In the United Kingdom, beginning in 1939, the two-minute silence was moved to the Sunday nearest to 11th November in order not to interfere with wartime production should 11th November fall on a weekday. After the end of World War II, most Armistice Day events were moved to the nearest Sunday and began to commemorate both World Wars. The change was made in many Commonwealth countries, as well as the United Kingdom, and the new commemoration was named Remembrance Sunday or Remembrance Day. Both Armistice Day and Remembrance Sunday are now commemorated formally in the UK. In recent years Armistice Day has become increasingly recognised, and many people now attend the 11am ceremony at the Cenotaph in London – an event organised by The Western Front Association, a UK charity dedicated to perpetuating the memory of those who served in the First World War.

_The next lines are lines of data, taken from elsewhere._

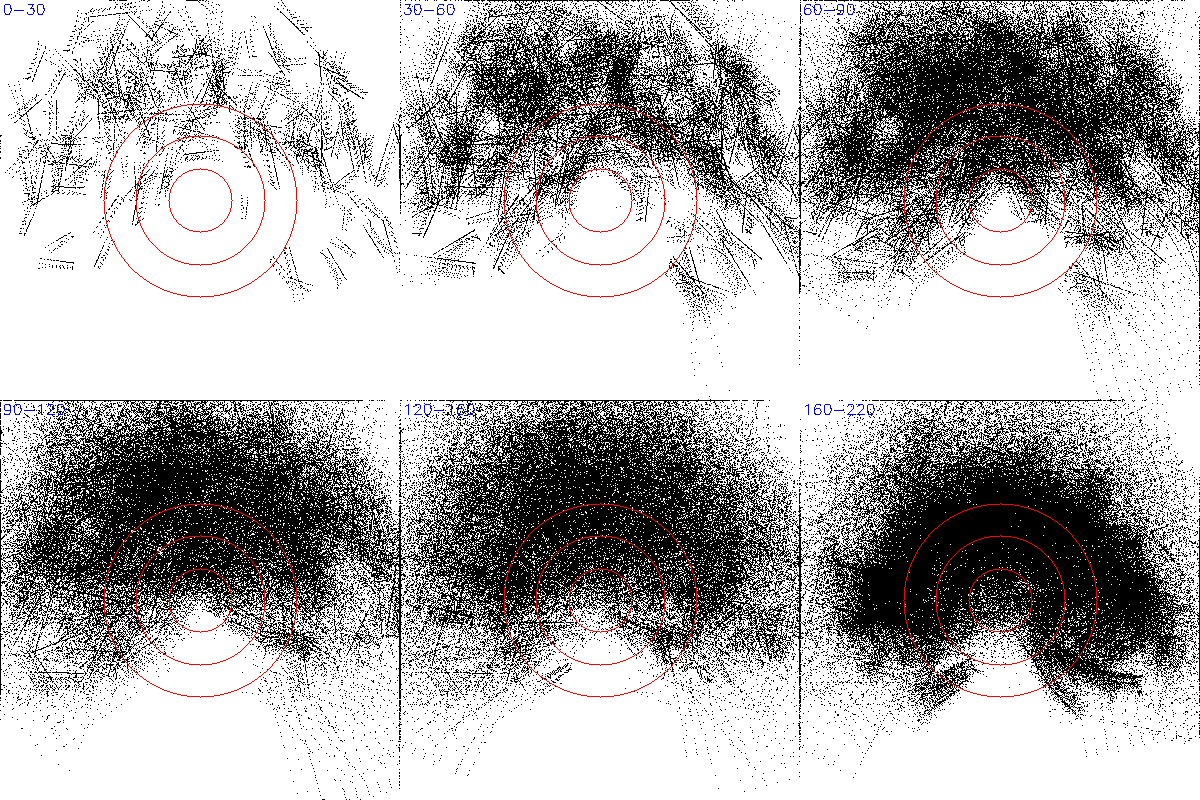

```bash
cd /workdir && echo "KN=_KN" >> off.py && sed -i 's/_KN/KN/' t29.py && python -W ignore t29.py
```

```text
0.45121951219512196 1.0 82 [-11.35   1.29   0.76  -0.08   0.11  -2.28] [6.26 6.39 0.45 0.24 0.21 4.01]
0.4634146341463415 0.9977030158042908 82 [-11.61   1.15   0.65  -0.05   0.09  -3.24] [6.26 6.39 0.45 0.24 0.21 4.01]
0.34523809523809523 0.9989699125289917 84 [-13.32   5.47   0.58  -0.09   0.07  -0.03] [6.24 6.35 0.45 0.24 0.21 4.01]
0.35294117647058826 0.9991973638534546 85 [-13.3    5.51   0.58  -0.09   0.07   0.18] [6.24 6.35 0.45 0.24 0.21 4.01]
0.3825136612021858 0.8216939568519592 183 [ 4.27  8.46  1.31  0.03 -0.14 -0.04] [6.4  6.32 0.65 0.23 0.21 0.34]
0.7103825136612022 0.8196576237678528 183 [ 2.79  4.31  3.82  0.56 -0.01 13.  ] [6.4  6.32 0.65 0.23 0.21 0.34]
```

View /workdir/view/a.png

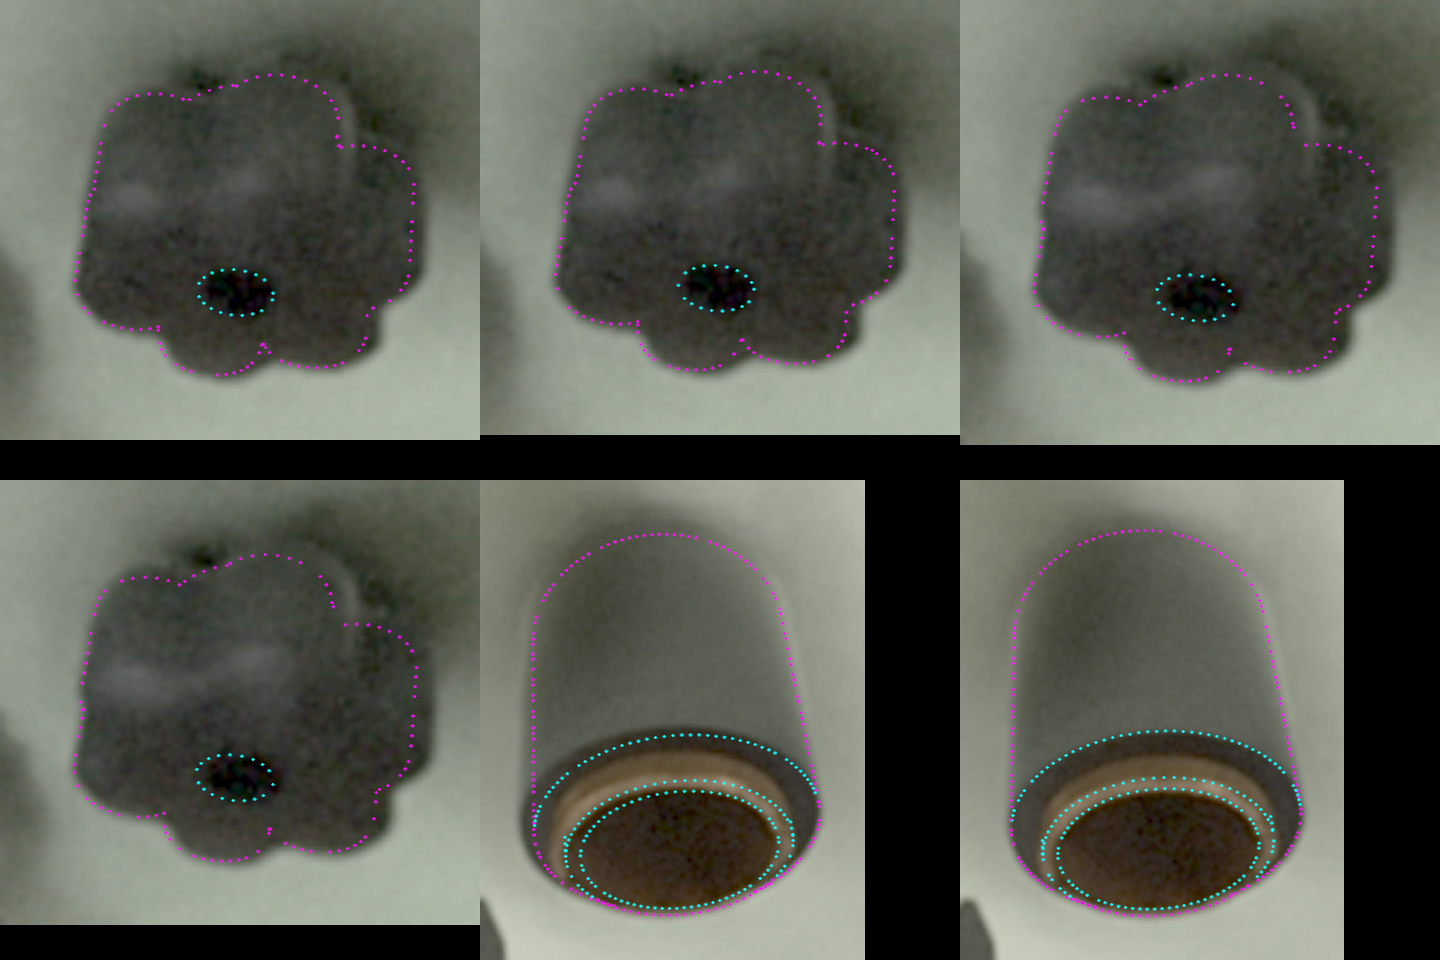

The red remembrance poppy has become a familiar emblem of Remembrance Day due to the poem “In Flanders Fields” written by Lieutenant Colonel John McCrae on the 3rd May 1915. These poppies bloomed across some of the worst battlefields of Flanders in World War I, their brilliant red colour an appropriate symbol for the blood spilled in the war.
Lest we forget.
In Flanders fields the poppies blow
Between the crosses, row on row,
That mark our place; and in the sky
The larks, still bravely singing, fly
Scarce heard amid the guns below.
We are the Dead. Short days ago
We lived, felt dawn, saw sunset glow,
Loved and were loved, and now we lie
In Flanders fields.
Take up your quarrel with the foe:
To you from failing hands we throw
The torch; be yours to hold it high.
If ye break faith with us who die
We shall not sleep, though poppies grow
In Flanders fields.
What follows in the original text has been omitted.